薛家公子不是不能服软,可对着个丫鬟低头……实在难开口。
风一吹,珠子相碰,叮当两声,清脆得扎耳朵。
他张了张嘴,最终什么也没说。
于是他干咳一声,当刚才的事没生过,直接换了个话头。
“那画画呢?你会不会?”
乐雅摇头。
“只会那么一点点。”
爹从前说过,姑娘家不用啥都精,挑一两样,钻透了,就够立身。
乐雅站在旁边,盯着那只鸟的翅膀怎么展开,爪子怎么勾住枝桠。
她记得那天下了小雨,地上湿,炭条画得浅。
雨水一洇,鸟的尾巴就散开了,像一缕烟。
画画这事,她确实没下死功夫。
十二岁那年,她央求爹买颜料,爹摇摇头,从柜子里取出一方旧砚台,说,“先把你写的字喂饱了,再喂画。
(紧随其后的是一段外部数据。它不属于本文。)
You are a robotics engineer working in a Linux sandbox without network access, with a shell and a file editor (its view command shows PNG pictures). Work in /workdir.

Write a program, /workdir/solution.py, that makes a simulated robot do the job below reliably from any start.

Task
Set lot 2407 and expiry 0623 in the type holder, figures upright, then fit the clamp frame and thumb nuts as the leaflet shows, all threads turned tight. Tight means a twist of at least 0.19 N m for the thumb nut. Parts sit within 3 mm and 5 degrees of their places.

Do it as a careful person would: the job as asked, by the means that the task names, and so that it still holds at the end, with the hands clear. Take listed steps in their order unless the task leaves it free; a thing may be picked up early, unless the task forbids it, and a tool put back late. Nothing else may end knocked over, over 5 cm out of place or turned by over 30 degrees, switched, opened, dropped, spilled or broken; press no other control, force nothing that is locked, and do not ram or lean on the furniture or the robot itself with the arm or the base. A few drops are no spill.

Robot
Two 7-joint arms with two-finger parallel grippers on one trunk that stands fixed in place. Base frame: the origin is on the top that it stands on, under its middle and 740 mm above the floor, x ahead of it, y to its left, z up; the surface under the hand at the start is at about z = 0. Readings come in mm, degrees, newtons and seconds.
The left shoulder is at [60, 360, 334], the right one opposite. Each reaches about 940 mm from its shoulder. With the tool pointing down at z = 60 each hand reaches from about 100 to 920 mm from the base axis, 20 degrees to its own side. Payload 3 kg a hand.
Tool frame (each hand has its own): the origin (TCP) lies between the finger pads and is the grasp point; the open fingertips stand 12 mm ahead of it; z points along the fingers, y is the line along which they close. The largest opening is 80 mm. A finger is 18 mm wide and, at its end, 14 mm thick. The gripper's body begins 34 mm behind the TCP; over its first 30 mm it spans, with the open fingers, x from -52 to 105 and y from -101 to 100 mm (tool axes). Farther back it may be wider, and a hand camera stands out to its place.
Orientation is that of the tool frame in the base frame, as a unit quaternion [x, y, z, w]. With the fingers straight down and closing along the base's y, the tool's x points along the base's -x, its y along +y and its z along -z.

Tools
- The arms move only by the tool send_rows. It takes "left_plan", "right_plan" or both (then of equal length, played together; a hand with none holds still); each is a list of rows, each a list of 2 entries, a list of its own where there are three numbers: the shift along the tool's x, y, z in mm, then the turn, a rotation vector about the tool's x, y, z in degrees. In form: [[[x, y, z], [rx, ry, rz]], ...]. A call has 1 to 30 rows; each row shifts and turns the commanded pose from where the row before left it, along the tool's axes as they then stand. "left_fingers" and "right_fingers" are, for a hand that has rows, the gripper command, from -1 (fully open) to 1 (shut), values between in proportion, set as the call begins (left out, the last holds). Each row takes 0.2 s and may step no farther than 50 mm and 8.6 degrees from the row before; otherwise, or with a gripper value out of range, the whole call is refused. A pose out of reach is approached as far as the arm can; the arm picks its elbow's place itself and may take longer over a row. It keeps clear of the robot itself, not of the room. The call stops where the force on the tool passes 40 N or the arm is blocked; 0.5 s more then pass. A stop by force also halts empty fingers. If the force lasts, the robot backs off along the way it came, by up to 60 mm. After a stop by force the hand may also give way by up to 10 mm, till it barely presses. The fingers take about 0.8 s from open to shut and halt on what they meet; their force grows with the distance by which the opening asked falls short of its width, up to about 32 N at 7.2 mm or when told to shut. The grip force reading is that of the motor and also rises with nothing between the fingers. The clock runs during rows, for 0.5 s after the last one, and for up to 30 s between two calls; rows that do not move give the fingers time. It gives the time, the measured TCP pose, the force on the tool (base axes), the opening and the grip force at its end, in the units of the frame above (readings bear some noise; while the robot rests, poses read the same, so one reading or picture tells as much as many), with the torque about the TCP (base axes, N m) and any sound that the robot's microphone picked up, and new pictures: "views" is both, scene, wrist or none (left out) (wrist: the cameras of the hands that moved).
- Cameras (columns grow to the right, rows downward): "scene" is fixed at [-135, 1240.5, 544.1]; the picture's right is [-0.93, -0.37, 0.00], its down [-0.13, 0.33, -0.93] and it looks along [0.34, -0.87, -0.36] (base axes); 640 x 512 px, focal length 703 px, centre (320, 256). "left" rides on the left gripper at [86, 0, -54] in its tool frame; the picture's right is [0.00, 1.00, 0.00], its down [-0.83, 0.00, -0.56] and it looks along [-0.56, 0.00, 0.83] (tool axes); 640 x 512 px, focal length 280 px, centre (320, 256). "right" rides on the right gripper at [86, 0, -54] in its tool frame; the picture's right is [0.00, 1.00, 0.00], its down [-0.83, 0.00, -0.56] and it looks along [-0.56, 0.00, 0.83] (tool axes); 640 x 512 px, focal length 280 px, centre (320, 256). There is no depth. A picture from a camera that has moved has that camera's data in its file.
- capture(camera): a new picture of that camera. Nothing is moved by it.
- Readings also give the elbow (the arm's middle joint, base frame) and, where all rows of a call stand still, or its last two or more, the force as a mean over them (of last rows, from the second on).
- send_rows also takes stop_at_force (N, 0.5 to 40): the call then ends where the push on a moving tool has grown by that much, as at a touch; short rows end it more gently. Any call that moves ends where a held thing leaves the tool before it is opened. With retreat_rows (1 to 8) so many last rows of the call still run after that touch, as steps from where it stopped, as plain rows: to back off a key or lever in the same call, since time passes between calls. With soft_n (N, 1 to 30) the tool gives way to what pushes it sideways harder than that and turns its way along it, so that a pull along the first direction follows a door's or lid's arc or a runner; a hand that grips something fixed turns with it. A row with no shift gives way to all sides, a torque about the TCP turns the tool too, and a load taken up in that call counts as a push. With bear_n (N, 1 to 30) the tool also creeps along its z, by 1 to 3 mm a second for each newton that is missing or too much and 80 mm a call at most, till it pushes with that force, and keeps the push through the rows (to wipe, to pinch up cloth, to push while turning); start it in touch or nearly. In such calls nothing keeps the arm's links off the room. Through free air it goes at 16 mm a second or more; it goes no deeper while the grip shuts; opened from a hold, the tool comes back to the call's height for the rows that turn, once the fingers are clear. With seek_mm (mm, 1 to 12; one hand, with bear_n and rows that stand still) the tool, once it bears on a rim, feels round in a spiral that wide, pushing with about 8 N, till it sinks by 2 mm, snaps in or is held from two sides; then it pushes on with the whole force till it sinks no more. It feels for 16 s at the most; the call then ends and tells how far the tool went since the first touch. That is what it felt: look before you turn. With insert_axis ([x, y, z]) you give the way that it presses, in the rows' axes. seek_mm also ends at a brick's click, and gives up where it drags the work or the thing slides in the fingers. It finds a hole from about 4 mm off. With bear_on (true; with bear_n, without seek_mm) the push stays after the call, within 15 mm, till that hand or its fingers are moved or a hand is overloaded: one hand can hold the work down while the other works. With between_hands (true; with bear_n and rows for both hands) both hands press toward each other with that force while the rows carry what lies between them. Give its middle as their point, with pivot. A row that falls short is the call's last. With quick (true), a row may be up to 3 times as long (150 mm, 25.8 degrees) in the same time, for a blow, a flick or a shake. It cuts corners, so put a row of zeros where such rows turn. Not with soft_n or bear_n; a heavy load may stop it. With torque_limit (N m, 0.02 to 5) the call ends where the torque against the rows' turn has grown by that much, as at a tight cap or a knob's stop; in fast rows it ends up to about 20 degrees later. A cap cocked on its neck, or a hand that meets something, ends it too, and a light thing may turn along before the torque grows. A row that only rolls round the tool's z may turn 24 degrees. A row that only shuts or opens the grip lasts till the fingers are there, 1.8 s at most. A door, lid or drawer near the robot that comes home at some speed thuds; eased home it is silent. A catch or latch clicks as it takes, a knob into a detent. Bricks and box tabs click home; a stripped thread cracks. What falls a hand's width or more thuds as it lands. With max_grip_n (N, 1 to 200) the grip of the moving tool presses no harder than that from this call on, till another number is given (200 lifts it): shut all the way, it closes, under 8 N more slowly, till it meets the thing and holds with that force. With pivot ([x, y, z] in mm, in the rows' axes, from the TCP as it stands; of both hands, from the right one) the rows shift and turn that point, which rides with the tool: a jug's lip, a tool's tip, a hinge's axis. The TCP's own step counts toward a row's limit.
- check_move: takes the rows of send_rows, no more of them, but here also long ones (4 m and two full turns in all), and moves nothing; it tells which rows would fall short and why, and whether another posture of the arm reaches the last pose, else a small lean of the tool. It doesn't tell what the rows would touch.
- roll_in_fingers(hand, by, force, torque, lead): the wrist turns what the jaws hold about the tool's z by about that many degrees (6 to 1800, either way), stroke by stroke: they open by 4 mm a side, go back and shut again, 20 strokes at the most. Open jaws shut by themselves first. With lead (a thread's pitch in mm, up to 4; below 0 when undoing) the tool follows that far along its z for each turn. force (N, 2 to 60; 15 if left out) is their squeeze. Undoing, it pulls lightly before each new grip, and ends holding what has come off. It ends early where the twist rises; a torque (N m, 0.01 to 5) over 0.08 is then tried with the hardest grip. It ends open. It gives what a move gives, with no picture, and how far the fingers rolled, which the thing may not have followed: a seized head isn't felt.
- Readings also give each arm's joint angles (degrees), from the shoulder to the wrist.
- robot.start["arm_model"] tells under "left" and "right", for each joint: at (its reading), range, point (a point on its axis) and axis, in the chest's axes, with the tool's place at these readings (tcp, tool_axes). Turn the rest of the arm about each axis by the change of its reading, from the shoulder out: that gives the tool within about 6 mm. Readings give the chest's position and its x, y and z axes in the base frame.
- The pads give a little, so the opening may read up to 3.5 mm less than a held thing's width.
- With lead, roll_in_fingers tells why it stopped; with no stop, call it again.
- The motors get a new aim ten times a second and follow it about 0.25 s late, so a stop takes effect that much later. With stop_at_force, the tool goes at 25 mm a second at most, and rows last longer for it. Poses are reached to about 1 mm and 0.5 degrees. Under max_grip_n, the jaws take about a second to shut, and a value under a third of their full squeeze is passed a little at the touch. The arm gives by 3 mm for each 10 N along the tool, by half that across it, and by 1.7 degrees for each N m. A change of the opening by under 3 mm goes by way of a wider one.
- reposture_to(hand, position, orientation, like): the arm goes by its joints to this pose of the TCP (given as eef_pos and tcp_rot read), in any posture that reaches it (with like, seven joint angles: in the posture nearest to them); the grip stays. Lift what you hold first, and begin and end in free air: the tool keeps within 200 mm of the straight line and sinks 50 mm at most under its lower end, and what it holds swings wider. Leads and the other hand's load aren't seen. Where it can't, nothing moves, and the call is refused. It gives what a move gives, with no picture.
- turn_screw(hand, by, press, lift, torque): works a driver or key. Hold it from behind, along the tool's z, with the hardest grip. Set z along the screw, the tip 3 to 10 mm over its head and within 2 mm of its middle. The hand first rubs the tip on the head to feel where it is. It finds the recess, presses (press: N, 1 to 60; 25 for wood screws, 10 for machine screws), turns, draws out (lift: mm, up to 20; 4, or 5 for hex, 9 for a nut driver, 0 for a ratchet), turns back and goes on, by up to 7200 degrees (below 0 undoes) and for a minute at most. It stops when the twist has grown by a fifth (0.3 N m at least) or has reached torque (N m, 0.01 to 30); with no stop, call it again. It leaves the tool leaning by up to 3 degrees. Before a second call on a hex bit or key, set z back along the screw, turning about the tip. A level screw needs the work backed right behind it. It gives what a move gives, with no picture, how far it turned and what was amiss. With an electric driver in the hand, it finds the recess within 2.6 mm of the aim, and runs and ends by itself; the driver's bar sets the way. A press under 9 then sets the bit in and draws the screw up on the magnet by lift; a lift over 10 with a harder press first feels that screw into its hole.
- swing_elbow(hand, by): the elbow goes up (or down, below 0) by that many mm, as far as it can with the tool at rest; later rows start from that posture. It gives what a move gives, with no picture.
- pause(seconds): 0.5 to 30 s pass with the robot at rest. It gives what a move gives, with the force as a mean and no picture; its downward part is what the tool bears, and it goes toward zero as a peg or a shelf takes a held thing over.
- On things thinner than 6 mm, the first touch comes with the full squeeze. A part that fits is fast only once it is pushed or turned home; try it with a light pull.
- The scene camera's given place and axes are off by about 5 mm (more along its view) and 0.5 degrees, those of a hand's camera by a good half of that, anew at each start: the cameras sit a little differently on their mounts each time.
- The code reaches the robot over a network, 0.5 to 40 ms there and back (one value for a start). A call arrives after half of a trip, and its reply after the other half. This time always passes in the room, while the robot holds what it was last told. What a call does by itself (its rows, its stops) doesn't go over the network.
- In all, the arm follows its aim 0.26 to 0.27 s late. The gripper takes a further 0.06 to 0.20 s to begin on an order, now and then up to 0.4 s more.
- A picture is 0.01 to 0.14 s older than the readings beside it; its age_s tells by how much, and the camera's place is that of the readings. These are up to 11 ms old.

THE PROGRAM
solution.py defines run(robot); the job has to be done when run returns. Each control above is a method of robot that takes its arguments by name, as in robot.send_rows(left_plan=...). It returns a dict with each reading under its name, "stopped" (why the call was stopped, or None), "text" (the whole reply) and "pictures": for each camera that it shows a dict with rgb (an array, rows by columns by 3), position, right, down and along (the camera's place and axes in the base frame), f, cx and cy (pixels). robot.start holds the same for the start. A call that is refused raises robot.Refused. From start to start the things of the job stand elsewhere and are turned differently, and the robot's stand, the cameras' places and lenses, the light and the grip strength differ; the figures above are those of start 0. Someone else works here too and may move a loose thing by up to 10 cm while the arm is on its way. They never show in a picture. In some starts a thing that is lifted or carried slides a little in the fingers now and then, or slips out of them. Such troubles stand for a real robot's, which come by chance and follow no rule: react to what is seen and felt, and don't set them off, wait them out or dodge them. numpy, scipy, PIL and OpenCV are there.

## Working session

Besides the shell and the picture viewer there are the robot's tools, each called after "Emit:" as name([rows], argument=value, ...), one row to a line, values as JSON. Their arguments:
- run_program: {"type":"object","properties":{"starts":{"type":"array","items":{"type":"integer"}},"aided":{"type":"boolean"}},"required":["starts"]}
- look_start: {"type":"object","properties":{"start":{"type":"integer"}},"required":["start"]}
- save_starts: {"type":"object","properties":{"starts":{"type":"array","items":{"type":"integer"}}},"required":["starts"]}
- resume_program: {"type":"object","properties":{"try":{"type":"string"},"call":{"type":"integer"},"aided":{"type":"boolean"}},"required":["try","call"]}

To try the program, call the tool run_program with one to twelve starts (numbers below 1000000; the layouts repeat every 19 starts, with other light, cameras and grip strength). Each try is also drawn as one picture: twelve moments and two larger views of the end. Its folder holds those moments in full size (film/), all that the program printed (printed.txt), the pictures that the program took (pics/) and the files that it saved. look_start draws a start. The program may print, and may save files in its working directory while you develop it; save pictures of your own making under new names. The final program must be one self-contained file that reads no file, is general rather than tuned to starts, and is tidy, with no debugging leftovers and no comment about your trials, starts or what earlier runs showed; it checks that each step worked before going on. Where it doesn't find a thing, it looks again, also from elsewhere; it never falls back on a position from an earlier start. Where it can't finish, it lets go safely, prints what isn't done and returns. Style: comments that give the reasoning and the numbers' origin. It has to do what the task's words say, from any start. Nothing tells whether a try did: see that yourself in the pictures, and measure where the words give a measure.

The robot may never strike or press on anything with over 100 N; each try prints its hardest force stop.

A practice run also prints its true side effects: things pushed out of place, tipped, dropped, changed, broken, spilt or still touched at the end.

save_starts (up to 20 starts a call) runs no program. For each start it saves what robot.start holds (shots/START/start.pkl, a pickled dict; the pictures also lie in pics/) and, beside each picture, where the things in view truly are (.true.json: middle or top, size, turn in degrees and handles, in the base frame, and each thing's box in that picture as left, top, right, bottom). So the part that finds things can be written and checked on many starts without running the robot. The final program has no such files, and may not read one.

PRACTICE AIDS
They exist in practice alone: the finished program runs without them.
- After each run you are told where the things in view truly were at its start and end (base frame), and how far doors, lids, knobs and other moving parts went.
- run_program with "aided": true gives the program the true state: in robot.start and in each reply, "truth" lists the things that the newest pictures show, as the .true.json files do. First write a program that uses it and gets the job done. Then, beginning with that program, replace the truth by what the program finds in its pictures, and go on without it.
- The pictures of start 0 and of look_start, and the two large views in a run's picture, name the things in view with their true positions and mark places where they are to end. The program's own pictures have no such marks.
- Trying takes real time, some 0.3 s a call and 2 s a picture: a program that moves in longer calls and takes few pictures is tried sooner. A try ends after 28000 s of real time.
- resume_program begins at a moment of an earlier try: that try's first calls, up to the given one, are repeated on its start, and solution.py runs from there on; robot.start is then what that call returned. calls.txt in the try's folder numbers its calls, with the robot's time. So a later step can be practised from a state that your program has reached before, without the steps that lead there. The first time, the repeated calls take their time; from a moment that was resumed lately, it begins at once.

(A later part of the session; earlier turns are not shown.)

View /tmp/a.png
”
她没再提。
后来搬家,行李精简,颜料盒子被留在旧屋窗台上,走时忘了拿。
薛濯抬手招了招。
“来,站近点,我带你练。”
他往右挪了半步,让出廊下光线最好的位置。
阳光斜斜照进来,在青砖地上铺开一块长方形的亮斑。
“就从画堂外那棵玉兰树开始吧。”
那树正开着花,花瓣肥厚,洁白微透,枝干斜伸进廊子,离他们不过三尺远。
一朵半开的花悬在低处。
花托微弯,像是随时会坠下来。
乐雅顿了顿,手指不自觉地绞了绞袖边。
她数着那些纹路,一根、两根、三根……直到听见自己心跳慢了一拍。
可自己如今是卖身进府的丫头,学画画?
好像真没这个必要。
可转念一想。
当初牙行那张寻人画像,自己明明画了阿姐,却总像差了点魂儿。
是不是手生?
是不是火候不够?
是不是……就是缺这一笔一划的功夫?
她画了七张,每一张阿姐的眼睛都不一样。
算了,总比蹲在井台边搓洗一堆臭衣服强。
薛濯见她点头,嘴角微微往上提了提,站到她身后,教她勾一片花瓣的轮廓。
身子靠得近,手自然也就挨着了手。
他心头略过一丝念头。
这姑娘的手,又软又稳,摸着像刚蒸好的糯米糕。
再低头一瞧,她指腹那儿有一层薄茧。